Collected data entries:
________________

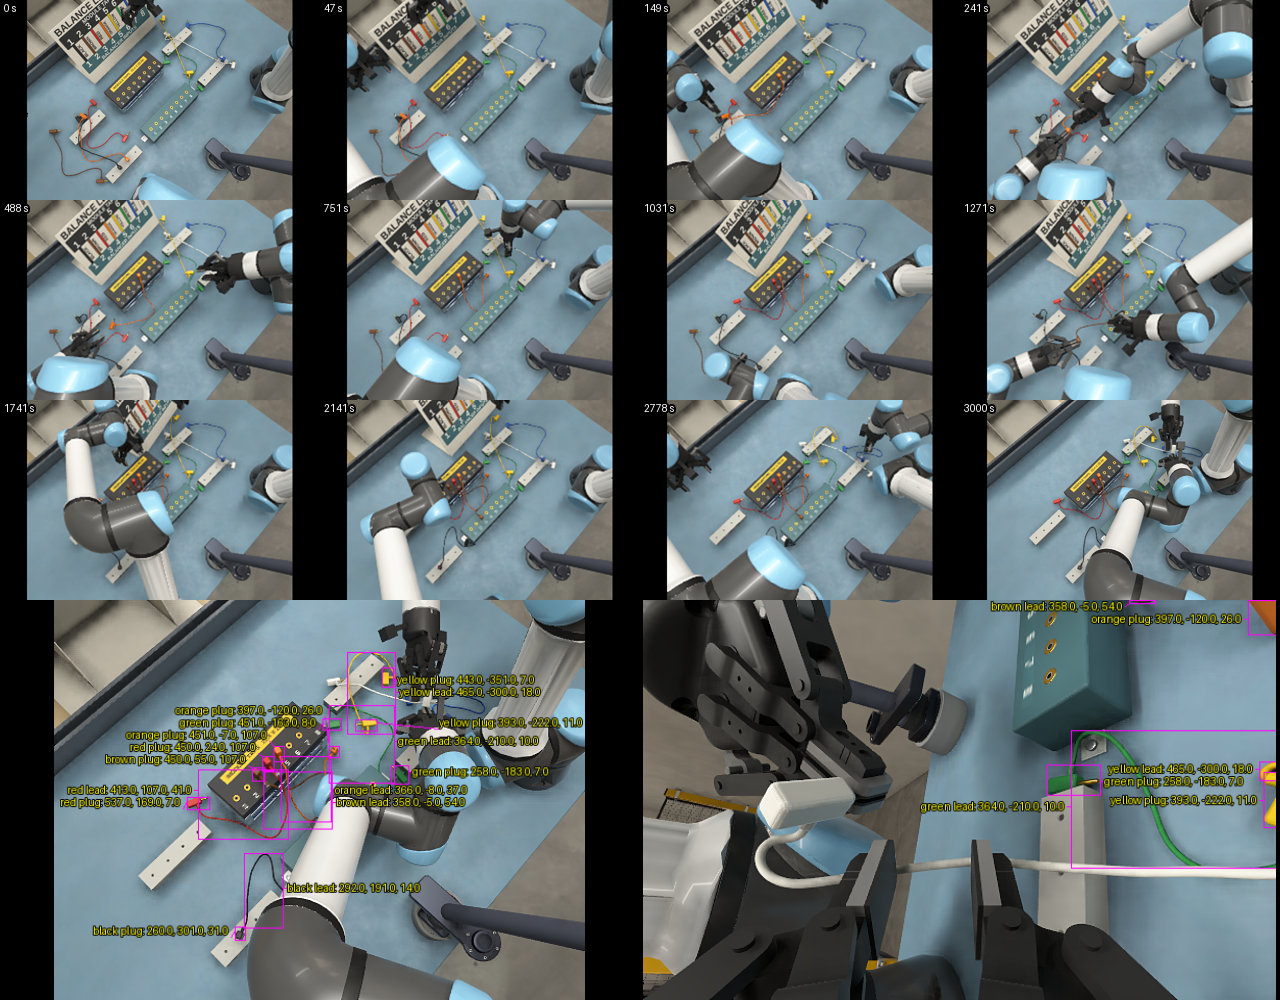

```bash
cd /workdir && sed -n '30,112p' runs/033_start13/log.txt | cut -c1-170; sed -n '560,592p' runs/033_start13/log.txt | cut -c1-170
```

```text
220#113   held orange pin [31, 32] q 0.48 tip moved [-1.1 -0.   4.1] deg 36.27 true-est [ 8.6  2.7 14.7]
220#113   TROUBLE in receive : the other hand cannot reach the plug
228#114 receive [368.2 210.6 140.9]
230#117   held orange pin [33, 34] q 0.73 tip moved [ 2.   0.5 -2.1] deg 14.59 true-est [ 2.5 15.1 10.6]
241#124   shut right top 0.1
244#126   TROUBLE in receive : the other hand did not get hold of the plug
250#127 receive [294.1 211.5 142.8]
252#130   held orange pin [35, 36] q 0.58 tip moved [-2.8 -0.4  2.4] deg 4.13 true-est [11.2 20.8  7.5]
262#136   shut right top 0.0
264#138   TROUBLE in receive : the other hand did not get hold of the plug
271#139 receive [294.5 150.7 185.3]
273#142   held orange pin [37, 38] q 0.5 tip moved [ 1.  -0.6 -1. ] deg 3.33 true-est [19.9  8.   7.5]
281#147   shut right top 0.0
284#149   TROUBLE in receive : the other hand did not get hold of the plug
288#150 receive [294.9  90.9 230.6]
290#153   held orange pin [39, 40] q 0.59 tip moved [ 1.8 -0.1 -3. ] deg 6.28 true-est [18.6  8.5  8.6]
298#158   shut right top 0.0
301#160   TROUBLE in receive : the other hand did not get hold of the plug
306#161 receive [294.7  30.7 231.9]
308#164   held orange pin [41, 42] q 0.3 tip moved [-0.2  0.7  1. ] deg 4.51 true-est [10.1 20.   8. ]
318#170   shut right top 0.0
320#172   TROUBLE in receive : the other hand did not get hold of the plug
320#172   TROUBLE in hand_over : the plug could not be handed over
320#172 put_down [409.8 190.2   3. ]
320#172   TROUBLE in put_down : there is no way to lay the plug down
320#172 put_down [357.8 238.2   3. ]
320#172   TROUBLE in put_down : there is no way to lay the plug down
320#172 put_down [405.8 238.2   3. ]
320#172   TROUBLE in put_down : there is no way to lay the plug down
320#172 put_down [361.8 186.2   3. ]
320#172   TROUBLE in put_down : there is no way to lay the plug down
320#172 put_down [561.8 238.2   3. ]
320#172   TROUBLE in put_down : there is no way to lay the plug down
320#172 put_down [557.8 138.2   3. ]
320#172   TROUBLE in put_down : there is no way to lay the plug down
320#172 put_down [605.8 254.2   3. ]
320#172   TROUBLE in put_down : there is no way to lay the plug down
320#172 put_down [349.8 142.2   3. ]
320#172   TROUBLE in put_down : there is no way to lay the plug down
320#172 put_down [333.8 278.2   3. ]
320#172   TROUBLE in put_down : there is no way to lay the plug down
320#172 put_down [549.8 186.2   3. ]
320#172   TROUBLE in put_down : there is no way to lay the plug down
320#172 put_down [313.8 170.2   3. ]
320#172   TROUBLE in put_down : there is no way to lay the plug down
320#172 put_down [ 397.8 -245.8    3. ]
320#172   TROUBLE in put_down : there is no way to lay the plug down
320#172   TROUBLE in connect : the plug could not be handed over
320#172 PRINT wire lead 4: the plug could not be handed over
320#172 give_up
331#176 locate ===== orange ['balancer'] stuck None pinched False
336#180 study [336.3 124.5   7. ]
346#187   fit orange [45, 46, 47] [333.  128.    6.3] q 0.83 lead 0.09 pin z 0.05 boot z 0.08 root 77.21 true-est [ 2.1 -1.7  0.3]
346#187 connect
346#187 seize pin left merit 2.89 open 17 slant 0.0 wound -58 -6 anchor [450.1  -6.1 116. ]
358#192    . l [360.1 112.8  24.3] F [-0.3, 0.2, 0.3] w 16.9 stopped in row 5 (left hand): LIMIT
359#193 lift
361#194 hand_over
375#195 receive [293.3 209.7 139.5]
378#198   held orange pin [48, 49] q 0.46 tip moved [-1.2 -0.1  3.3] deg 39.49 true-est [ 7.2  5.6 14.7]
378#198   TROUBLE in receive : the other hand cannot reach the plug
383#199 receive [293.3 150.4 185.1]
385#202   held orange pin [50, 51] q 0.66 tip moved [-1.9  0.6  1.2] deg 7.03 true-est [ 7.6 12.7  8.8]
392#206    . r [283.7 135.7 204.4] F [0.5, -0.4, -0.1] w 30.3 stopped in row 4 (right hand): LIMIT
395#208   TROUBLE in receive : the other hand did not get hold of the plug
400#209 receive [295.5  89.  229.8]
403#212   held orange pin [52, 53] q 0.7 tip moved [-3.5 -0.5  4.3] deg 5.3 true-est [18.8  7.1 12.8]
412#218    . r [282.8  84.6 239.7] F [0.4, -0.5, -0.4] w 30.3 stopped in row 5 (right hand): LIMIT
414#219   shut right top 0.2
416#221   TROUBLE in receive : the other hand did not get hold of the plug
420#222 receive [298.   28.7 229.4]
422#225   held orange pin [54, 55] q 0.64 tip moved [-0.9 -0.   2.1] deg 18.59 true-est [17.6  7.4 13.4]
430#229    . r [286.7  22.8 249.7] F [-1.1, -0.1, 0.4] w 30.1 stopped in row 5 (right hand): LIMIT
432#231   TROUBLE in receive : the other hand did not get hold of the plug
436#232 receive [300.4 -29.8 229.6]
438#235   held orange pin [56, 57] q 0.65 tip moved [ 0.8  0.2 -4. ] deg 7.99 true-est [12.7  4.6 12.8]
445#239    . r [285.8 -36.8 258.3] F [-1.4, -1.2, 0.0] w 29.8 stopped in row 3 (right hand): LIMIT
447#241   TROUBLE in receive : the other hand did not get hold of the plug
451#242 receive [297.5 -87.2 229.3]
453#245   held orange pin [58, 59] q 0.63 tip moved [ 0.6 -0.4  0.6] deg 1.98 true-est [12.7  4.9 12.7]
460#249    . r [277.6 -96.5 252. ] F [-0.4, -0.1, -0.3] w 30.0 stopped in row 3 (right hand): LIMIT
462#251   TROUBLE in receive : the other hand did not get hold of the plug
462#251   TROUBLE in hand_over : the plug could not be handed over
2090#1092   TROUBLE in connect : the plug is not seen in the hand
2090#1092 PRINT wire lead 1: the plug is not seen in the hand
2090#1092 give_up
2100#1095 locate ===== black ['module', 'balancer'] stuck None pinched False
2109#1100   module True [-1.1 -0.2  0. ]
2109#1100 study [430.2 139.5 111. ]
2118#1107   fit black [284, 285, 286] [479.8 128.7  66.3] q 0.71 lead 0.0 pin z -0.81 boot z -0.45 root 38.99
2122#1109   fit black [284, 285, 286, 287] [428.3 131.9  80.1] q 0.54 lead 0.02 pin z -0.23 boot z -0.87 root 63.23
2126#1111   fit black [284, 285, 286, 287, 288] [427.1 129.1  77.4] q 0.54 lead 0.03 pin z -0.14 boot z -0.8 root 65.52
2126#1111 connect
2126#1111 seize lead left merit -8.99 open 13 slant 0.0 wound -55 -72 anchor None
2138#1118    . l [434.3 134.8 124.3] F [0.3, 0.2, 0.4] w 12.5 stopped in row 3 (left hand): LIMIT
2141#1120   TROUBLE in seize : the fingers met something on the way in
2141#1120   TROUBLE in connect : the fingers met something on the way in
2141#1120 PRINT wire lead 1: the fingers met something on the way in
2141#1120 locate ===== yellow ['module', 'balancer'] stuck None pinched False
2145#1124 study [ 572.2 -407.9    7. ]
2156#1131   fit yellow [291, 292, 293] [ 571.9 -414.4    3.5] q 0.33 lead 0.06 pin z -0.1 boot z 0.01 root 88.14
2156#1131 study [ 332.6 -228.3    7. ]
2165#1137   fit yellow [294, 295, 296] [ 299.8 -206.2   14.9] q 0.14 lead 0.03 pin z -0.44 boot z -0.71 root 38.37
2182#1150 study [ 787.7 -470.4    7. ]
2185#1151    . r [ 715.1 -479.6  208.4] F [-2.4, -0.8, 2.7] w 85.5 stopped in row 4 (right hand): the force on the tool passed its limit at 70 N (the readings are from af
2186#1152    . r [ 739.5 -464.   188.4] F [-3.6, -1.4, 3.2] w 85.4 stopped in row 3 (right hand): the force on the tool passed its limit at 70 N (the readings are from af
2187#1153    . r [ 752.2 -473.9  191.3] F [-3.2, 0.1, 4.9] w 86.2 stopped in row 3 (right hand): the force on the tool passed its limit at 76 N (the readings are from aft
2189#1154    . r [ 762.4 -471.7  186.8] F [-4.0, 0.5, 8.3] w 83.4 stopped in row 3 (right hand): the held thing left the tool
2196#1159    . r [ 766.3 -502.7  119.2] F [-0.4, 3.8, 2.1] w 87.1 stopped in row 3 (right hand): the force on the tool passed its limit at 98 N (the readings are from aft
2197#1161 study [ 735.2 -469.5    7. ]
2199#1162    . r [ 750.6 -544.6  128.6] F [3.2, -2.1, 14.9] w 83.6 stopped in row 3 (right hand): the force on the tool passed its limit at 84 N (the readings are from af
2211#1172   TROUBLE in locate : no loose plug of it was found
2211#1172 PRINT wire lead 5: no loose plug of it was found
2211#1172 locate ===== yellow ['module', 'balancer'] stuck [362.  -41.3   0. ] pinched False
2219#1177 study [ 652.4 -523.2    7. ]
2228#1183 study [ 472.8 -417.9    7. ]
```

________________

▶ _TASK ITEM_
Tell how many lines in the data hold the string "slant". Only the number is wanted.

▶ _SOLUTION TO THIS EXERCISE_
2